Adam Muller  has written several statements in a response to Lionel Steiman that have certainly made me wonder why the Freeman Family Holocaust Education Centre would have chosen Muller to speak at Holocaust Awareness Week.

Let me be blunt. Muller, who is speaking on April 18, 2012 at the Berney Theatre, has written a piece he submitted to this publication that clearly indicates that he questions whether or not antisemitism was a central motivating factor in the Holocaust. He wrote that he does not see “eye to eye” with scholars who take the position that the antisemitism was the primary reason for the Holocaust.]

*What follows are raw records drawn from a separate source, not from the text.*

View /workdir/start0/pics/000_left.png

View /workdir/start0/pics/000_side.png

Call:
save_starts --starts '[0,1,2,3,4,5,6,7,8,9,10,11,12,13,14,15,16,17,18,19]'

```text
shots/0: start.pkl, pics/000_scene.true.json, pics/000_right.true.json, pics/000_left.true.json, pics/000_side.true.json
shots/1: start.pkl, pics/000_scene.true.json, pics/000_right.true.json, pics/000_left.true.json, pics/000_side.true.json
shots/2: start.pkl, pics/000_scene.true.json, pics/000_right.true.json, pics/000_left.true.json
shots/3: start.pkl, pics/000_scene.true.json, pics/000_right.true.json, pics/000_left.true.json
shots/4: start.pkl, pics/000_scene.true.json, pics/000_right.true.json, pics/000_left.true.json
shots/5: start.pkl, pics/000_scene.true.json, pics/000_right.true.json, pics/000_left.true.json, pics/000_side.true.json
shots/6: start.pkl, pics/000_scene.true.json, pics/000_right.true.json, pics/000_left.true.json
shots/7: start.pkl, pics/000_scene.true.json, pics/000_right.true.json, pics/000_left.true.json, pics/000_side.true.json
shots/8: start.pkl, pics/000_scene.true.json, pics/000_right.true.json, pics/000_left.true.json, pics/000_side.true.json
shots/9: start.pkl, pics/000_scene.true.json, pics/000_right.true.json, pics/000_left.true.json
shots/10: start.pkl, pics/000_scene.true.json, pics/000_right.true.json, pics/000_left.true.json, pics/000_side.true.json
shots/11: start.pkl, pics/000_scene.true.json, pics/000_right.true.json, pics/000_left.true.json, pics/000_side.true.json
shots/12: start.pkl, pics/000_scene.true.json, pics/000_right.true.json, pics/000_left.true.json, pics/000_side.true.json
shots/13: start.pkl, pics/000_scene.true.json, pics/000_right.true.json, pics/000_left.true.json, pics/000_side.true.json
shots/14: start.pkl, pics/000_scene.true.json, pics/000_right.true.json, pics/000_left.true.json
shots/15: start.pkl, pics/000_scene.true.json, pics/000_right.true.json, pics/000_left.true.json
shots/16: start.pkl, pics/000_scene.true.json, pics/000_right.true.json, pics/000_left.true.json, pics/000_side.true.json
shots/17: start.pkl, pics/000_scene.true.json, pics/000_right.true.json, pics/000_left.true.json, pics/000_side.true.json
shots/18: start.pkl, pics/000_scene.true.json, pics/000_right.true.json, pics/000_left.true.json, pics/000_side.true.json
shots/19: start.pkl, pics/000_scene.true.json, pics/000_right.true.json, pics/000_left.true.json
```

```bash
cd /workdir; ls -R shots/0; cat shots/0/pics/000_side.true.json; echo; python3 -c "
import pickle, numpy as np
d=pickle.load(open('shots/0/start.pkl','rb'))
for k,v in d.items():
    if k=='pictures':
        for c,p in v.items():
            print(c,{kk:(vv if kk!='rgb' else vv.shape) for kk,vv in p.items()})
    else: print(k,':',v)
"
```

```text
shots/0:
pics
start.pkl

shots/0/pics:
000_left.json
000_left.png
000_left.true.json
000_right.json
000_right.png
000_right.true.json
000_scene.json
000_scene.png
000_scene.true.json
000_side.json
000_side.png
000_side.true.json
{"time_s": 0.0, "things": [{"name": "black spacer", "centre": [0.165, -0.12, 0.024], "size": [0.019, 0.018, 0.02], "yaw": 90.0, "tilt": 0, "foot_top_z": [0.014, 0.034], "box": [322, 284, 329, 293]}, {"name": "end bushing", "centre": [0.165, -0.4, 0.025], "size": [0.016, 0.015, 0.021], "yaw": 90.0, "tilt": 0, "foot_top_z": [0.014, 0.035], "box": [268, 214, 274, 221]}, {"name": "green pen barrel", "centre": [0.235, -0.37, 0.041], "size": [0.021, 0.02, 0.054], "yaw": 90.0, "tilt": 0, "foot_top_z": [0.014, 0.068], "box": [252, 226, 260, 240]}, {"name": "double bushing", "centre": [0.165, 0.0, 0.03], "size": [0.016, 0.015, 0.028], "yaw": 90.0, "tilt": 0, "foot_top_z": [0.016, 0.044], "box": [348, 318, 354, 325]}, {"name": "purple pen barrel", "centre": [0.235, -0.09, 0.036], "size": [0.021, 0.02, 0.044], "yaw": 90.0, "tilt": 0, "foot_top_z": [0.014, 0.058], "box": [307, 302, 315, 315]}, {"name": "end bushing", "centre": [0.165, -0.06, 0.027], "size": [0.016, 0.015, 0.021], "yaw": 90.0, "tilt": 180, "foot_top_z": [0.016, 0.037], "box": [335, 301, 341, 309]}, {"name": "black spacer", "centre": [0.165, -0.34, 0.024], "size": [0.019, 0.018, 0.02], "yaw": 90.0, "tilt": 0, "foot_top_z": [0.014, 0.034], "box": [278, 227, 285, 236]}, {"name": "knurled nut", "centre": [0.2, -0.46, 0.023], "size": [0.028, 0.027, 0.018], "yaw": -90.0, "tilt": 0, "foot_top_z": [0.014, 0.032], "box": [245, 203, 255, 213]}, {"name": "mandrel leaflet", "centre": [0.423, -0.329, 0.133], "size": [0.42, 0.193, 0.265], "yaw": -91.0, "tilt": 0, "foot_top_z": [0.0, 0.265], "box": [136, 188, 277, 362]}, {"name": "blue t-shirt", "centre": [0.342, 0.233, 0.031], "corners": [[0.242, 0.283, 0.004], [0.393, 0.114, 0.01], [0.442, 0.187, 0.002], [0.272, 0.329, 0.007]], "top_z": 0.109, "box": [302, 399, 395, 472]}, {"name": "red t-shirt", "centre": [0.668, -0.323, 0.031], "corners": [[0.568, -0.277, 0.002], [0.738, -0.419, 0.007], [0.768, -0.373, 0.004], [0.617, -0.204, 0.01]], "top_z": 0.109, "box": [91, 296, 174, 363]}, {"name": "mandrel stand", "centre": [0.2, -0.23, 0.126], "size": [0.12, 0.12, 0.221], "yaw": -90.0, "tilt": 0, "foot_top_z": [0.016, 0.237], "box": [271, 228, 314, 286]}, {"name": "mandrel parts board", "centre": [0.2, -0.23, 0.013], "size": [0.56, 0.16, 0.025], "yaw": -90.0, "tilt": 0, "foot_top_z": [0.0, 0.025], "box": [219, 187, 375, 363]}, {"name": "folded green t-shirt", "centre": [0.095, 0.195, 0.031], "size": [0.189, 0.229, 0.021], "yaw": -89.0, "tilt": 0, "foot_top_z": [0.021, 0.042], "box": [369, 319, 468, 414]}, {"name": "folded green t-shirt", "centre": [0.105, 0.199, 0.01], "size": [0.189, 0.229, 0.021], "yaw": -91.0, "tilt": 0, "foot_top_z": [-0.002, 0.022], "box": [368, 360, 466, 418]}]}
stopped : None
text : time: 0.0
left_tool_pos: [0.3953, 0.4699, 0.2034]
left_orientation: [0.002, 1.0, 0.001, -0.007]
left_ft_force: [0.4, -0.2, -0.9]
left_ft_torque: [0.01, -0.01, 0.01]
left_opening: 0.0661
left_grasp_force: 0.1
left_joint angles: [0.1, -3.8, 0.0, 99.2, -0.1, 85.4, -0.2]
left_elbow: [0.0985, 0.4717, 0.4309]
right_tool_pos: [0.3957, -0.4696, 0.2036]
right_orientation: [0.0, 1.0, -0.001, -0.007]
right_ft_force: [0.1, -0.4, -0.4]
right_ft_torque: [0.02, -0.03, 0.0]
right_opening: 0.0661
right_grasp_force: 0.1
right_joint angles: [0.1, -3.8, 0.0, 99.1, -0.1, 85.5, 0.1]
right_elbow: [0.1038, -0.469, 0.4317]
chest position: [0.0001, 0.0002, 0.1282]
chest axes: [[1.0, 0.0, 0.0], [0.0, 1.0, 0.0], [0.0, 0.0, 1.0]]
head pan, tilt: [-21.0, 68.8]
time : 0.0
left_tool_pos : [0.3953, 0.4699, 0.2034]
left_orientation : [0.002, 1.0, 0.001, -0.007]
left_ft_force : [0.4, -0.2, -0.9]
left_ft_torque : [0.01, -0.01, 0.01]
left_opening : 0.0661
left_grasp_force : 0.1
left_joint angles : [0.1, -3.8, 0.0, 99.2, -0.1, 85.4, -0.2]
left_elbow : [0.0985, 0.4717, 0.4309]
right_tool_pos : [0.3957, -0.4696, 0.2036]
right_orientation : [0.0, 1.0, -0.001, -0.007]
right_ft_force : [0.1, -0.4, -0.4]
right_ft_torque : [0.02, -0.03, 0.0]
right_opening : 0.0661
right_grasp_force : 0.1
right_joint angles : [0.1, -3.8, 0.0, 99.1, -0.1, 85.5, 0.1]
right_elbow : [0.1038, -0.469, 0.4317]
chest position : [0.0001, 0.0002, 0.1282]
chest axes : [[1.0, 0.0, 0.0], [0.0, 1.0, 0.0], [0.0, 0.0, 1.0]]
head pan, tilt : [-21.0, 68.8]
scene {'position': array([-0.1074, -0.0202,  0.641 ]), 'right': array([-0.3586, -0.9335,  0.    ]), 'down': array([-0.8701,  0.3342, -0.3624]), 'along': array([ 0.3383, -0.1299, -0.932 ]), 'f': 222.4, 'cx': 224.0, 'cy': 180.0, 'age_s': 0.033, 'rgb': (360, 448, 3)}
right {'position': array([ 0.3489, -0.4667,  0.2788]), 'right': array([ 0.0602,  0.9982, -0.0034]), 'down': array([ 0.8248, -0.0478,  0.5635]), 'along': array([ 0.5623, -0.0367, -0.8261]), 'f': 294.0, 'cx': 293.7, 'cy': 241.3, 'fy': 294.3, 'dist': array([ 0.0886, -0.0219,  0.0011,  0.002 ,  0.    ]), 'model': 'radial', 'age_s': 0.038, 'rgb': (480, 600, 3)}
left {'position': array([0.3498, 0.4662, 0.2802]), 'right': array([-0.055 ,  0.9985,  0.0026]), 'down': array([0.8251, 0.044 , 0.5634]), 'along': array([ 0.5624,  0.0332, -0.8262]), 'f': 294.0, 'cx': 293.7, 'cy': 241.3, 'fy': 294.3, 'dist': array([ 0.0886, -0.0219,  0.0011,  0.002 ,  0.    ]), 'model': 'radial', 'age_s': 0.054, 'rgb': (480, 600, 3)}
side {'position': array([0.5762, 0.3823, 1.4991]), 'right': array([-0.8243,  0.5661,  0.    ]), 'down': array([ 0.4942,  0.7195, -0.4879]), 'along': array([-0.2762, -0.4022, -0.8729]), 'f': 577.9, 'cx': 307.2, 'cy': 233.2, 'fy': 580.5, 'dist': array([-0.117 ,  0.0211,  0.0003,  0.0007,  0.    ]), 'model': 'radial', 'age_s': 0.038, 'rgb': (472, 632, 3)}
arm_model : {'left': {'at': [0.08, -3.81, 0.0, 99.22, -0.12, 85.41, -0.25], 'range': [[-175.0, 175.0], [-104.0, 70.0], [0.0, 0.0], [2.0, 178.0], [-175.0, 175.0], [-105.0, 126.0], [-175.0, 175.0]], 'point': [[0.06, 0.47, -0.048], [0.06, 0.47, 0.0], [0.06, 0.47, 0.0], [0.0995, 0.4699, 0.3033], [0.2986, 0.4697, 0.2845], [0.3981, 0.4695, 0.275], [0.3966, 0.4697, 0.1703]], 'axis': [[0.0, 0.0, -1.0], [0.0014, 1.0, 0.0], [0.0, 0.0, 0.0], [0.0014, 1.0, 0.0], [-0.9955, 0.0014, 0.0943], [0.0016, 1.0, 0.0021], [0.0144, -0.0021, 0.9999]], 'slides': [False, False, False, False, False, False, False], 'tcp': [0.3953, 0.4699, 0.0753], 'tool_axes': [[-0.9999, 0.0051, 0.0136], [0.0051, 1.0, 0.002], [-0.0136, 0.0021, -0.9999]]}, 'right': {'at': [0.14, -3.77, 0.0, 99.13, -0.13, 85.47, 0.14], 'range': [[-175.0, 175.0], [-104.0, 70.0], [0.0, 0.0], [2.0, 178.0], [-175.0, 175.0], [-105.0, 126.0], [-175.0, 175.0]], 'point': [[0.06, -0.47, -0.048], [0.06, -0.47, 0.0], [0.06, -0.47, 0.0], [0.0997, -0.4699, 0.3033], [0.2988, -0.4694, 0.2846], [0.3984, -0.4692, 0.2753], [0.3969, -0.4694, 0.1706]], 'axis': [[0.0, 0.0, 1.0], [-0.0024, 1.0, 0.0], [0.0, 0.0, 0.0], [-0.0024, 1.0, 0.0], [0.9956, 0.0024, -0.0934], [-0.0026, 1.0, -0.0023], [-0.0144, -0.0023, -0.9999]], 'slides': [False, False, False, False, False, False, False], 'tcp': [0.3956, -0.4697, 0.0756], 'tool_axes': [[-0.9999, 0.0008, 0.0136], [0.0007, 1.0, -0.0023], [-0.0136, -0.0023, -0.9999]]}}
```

 Muller wrote to the Winnipeg Jewish Review:

“... I take Chatterley, Steiman, and Reich all to accept some strong version of the claim that the primary reason for the Holocaust was antisemitism. Chatterley refers to antisemitism as “the central motivating factor of Hitler’s racist policies,” Steiman considers it a “central dynamic” and “integrative factor,” and Reich refers to the Holocaust as “a specifically antisemitic experience.” Although this view continues to have some intellectual traction, it would be a mistake to claim that it represents anything like the leading edge of Holocaust or genocide scholarship. Difficulties with arguments defending the centrality of antisemitism to the Holocaust are immediately apparent: What evaluative standard or rationale allows us to know that antisemitism is the “most important” feature motivating the genocide of the Jews (as opposed to, say, just a contributing factor)? Evidence suggests that in 1933 the Nazis were every bit as antisemitic as they were in 1941 when they settled on their devastating“Final Solution” to the “Jewish Question,” and yet they initially attempted relatively more pacifist methods of removing Jews from Europe including, bizarrely, the Madagascar Plan to relocate four million Jews to Africa, resurrected by Adolph Eichmann in 1938 and only abandoned in 1940.[ emphasis added] Reliance on antisemitism fails to yield insights into how the Nazis actually came to be exterminationist, or indeed how their genocidal practices evolved into what they finally became. It cannot account for the Nazis’ insistence on secrecy (if genocidal antisemitism was widespread, then why shield the wider German public from it?). Nor can it explain those relatively “ordinary” perpetrators, including members of the Wehrmacht and Schutzpolizei, who lacked any deep sympathy for Nazi ideology and yet nevertheless committed mass murder. Lastly, Reich’s claim that there is only one experience of the Holocaust and that it is specifically antisemitic operates at a level of generality so broad that it serves no useful purpose. There was no single experience of the Holocaust, there were roughly six million of them, and to see antisemitism as the salient feature of all of them is to rob those who were victimized of the specifics of their suffering [Editor's emphasis added].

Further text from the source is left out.